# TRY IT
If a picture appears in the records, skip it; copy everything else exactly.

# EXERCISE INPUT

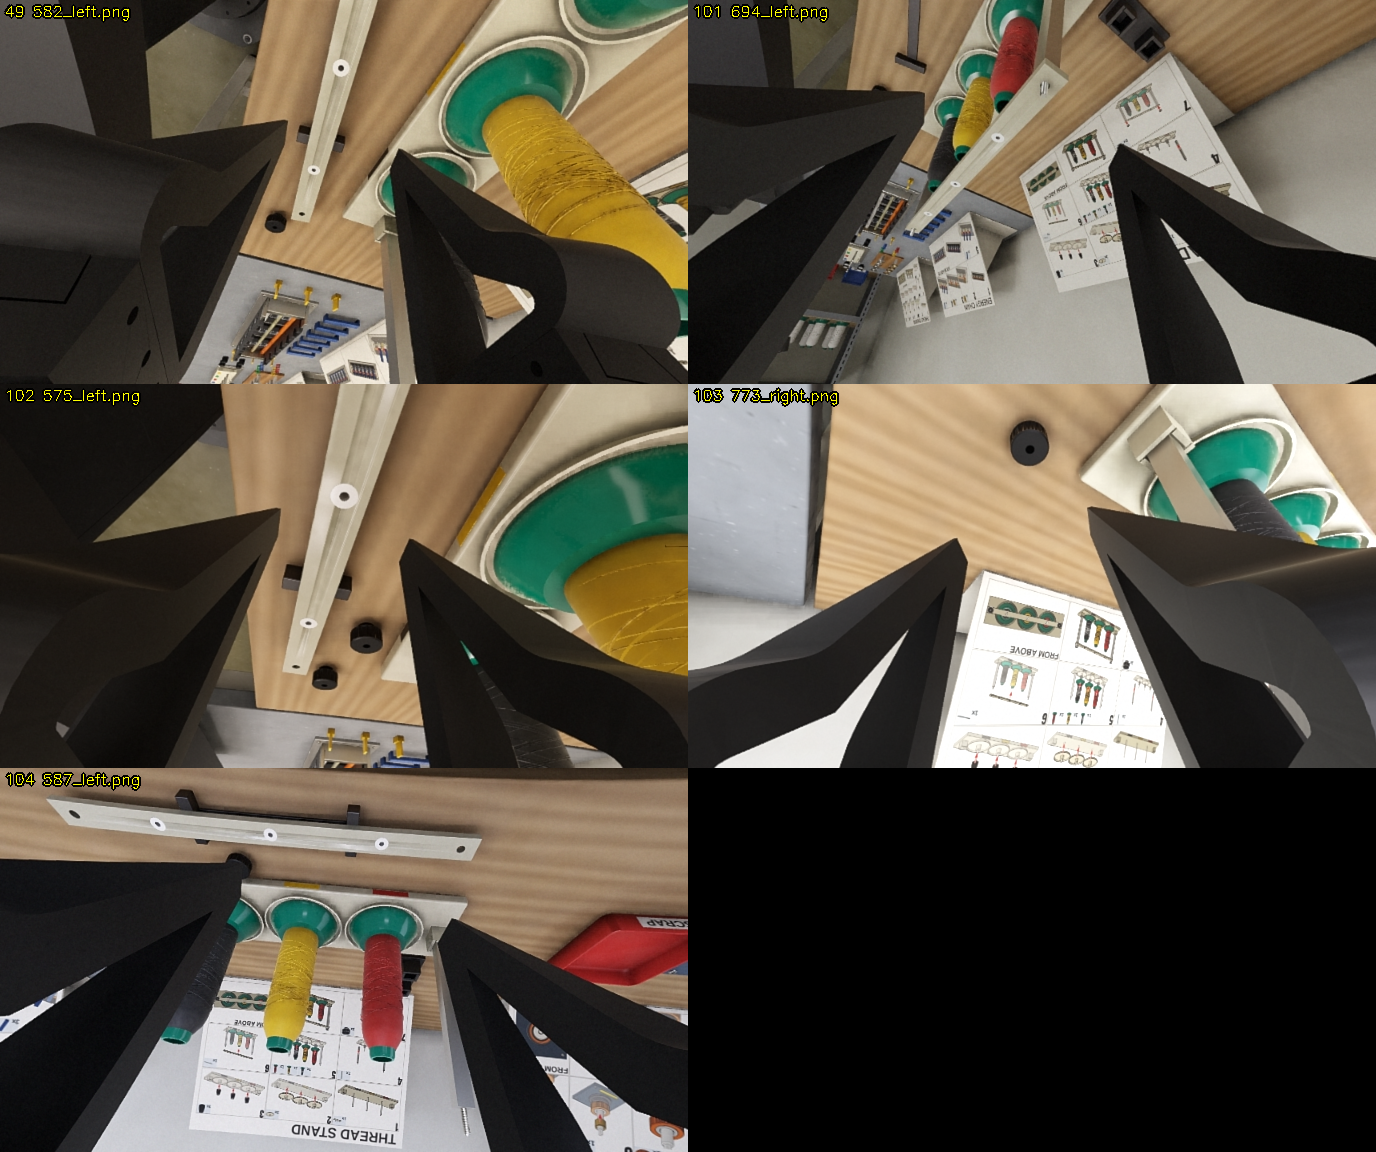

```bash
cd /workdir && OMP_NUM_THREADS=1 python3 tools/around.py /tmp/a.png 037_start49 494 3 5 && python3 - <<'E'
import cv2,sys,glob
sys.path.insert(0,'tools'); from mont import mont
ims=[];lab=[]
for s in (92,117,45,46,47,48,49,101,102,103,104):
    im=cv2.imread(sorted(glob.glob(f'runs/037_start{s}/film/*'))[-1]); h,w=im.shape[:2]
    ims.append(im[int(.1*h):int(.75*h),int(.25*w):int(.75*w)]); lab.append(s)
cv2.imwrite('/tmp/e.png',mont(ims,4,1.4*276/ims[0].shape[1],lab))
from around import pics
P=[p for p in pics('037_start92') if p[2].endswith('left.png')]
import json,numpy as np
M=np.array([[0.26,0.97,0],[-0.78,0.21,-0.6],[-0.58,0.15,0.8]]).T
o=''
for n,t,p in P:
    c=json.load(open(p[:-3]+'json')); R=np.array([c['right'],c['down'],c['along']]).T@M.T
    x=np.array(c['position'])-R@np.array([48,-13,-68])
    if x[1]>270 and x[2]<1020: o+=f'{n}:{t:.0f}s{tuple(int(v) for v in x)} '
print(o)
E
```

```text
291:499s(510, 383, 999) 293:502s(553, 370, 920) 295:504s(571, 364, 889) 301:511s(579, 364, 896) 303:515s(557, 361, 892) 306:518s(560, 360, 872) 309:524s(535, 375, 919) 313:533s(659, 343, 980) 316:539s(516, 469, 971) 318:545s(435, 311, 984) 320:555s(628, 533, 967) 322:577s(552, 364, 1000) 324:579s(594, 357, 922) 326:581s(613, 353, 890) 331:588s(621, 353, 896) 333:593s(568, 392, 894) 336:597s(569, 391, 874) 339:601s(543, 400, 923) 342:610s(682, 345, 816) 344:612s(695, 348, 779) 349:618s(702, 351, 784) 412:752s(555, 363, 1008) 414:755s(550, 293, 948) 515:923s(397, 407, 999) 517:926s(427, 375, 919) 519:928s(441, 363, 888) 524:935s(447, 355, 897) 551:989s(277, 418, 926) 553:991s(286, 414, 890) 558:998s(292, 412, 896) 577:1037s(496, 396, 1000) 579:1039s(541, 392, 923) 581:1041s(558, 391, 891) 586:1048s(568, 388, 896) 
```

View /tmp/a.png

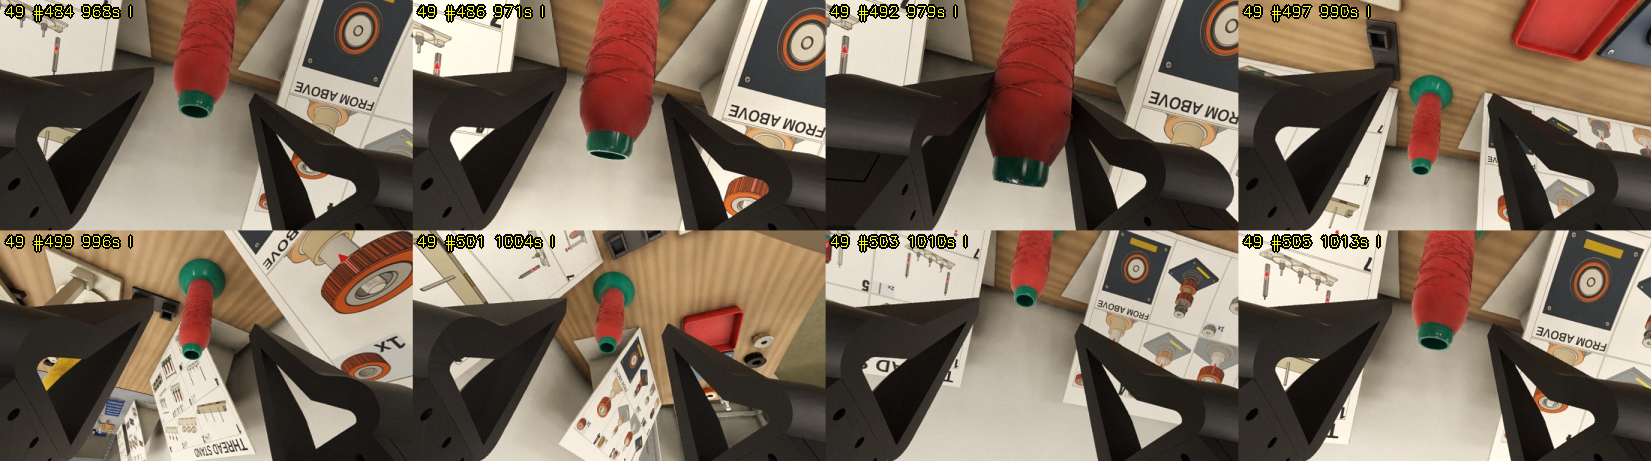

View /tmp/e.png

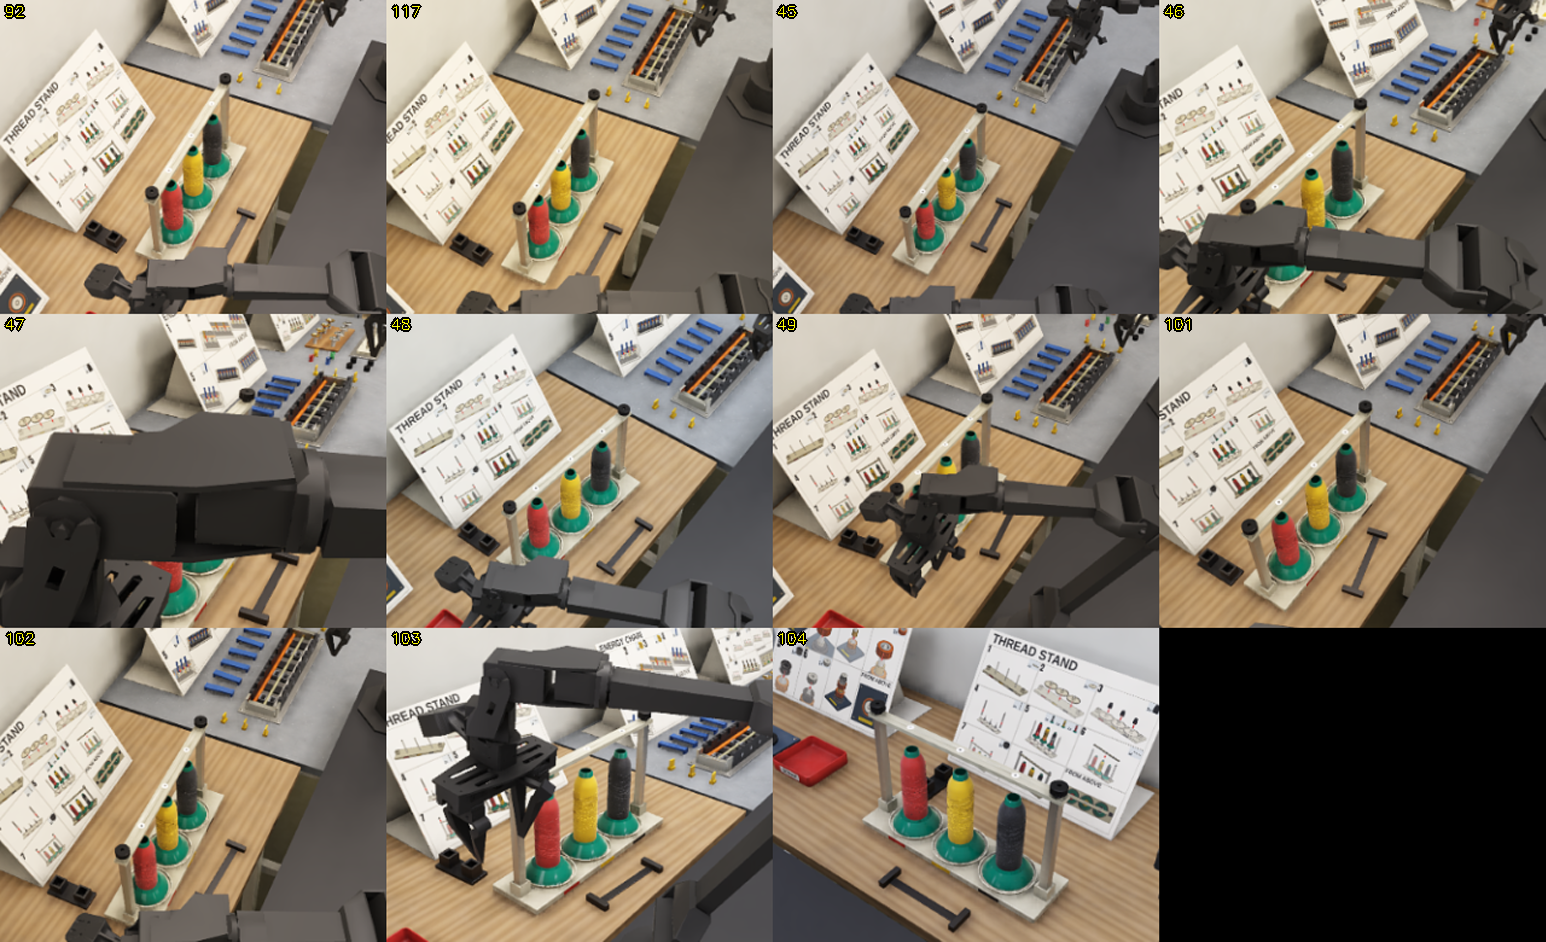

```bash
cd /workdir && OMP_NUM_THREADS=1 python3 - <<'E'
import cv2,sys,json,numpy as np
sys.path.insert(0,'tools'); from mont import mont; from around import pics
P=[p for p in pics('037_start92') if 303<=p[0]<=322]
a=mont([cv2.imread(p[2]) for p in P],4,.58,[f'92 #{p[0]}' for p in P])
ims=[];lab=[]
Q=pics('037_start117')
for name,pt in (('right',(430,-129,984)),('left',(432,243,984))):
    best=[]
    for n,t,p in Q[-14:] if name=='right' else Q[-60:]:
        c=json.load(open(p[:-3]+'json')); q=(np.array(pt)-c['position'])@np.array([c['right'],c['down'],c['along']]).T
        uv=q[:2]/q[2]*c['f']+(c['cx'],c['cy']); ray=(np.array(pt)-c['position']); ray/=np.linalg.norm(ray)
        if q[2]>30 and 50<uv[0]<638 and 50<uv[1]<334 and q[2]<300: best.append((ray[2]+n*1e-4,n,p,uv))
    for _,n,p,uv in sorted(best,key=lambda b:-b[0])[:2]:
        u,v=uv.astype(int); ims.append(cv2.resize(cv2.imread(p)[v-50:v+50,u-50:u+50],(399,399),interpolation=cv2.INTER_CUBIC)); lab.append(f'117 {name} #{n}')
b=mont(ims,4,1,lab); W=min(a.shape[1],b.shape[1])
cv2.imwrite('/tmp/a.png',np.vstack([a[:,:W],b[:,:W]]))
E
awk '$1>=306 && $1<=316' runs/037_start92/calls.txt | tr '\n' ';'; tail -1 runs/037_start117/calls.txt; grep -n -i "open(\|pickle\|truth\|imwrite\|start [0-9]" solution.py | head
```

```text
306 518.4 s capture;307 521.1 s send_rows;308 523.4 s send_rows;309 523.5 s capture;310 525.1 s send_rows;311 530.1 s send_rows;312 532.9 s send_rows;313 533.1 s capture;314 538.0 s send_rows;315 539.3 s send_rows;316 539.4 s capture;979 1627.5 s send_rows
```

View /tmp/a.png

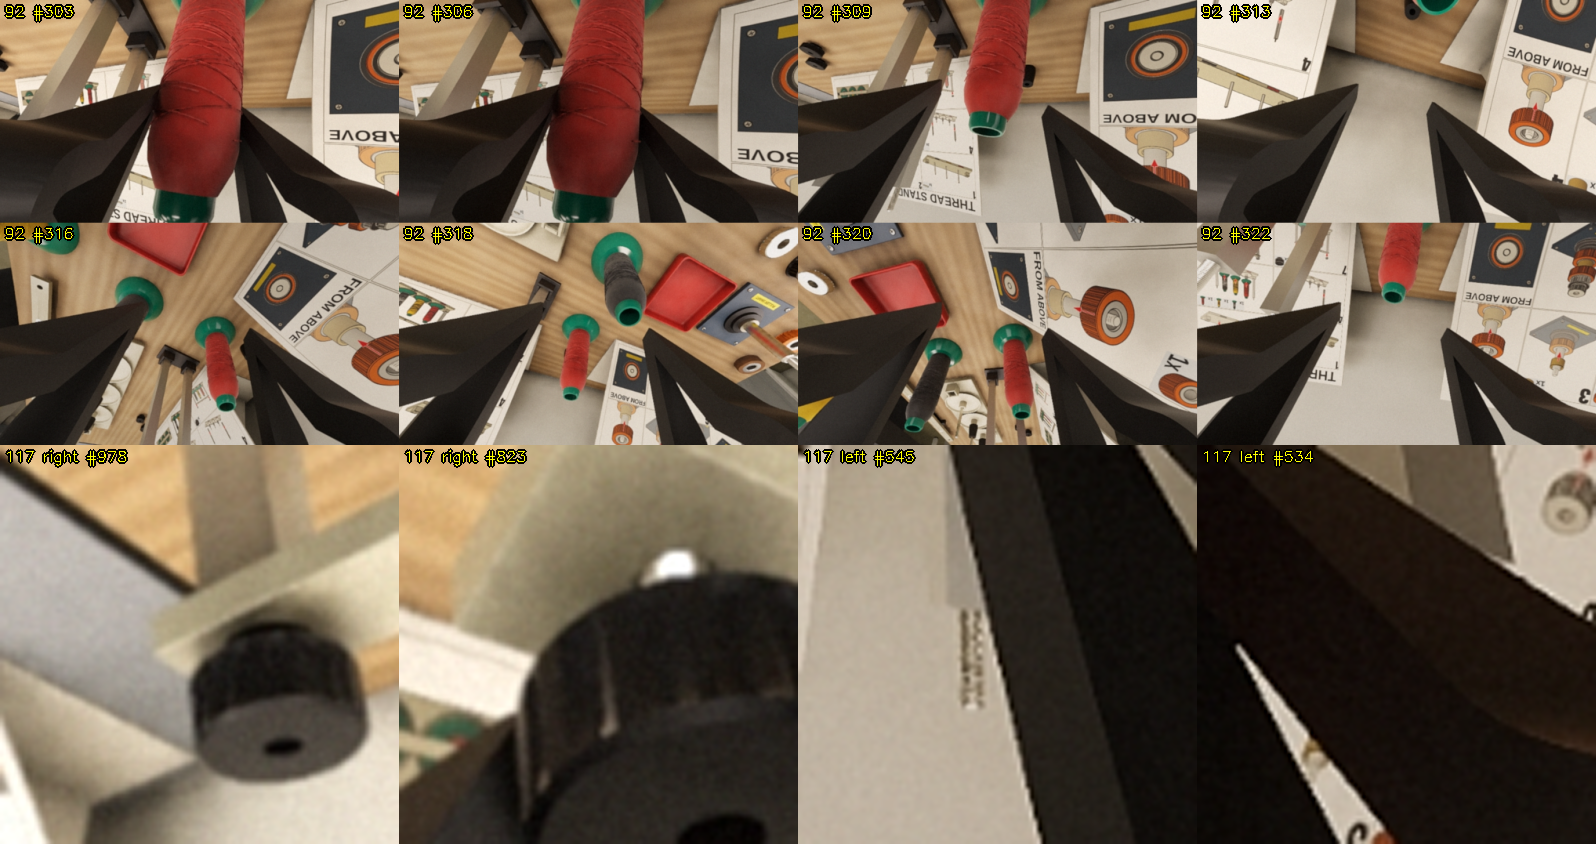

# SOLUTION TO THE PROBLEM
```bash
cd /workdir && OMP_NUM_THREADS=1 python3 tools/around.py /tmp/a.png 037_start49 494 3 5 && python3 - <<'E'
import cv2,sys,glob
sys.path.insert(0,'tools'); from mont import mont
ims=[];lab=[]
for s in (92,117,45,46,47,48,49,101,102,103,104):
    im=cv2.imread(sorted(glob.glob(f'runs/037_start{s}/film/*'))[-1]); h,w=im.shape[:2]
    ims.append(im[int(.1*h):int(.75*h),int(.25*w):int(.75*w)]); lab.append(s)
cv2.imwrite('/tmp/e.png',mont(ims,4,1.4*276/ims[0].shape[1],lab))
from around import pics
P=[p for p in pics('037_start92') if p[2].endswith('left.png')]
import json,numpy as np
M=np.array([[0.26,0.97,0],[-0.78,0.21,-0.6],[-0.58,0.15,0.8]]).T
o=''
for n,t,p in P:
    c=json.load(open(p[:-3]+'json')); R=np.array([c['right'],c['down'],c['along']]).T@M.T
    x=np.array(c['position'])-R@np.array([48,-13,-68])
    if x[1]>270 and x[2]<1020: o+=f'{n}:{t:.0f}s{tuple(int(v) for v in x)} '
print(o)
E
```

```text
291:499s(510, 383, 999) 293:502s(553, 370, 920) 295:504s(571, 364, 889) 301:511s(579, 364, 896) 303:515s(557, 361, 892) 306:518s(560, 360, 872) 309:524s(535, 375, 919) 313:533s(659, 343, 980) 316:539s(516, 469, 971) 318:545s(435, 311, 984) 320:555s(628, 533, 967) 322:577s(552, 364, 1000) 324:579s(594, 357, 922) 326:581s(613, 353, 890) 331:588s(621, 353, 896) 333:593s(568, 392, 894) 336:597s(569, 391, 874) 339:601s(543, 400, 923) 342:610s(682, 345, 816) 344:612s(695, 348, 779) 349:618s(702, 351, 784) 412:752s(555, 363, 1008) 414:755s(550, 293, 948) 515:923s(397, 407, 999) 517:926s(427, 375, 919) 519:928s(441, 363, 888) 524:935s(447, 355, 897) 551:989s(277, 418, 926) 553:991s(286, 414, 890) 558:998s(292, 412, 896) 577:1037s(496, 396, 1000) 579:1039s(541, 392, 923) 581:1041s(558, 391, 891) 586:1048s(568, 388, 896) 
```

View /tmp/a.png


View /tmp/e.png


```bash
cd /workdir && OMP_NUM_THREADS=1 python3 - <<'E'
import cv2,sys,json,numpy as np
sys.path.insert(0,'tools'); from mont import mont; from around import pics
P=[p for p in pics('037_start92') if 303<=p[0]<=322]
a=mont([cv2.imread(p[2]) for p in P],4,.58,[f'92 #{p[0]}' for p in P])
ims=[];lab=[]
Q=pics('037_start117')
for name,pt in (('right',(430,-129,984)),('left',(432,243,984))):
    best=[]
    for n,t,p in Q[-14:] if name=='right' else Q[-60:]:
        c=json.load(open(p[:-3]+'json')); q=(np.array(pt)-c['position'])@np.array([c['right'],c['down'],c['along']]).T
        uv=q[:2]/q[2]*c['f']+(c['cx'],c['cy']); ray=(np.array(pt)-c['position']); ray/=np.linalg.norm(ray)
        if q[2]>30 and 50<uv[0]<638 and 50<uv[1]<334 and q[2]<300: best.append((ray[2]+n*1e-4,n,p,uv))
    for _,n,p,uv in sorted(best,key=lambda b:-b[0])[:2]:
        u,v=uv.astype(int); ims.append(cv2.resize(cv2.imread(p)[v-50:v+50,u-50:u+50],(399,399),interpolation=cv2.INTER_CUBIC)); lab.append(f'117 {name} #{n}')
b=mont(ims,4,1,lab); W=min(a.shape[1],b.shape[1])
cv2.imwrite('/tmp/a.png',np.vstack([a[:,:W],b[:,:W]]))
E
awk '$1>=306 && $1<=316' runs/037_start92/calls.txt | tr '\n' ';'; tail -1 runs/037_start117/calls.txt; grep -n -i "open(\|pickle\|truth\|imwrite\|start [0-9]" solution.py | head
```

```text
306 518.4 s capture;307 521.1 s send_rows;308 523.4 s send_rows;309 523.5 s capture;310 525.1 s send_rows;311 530.1 s send_rows;312 532.9 s send_rows;313 533.1 s capture;314 538.0 s send_rows;315 539.3 s send_rows;316 539.4 s capture;979 1627.5 s send_rows
```

View /tmp/a.png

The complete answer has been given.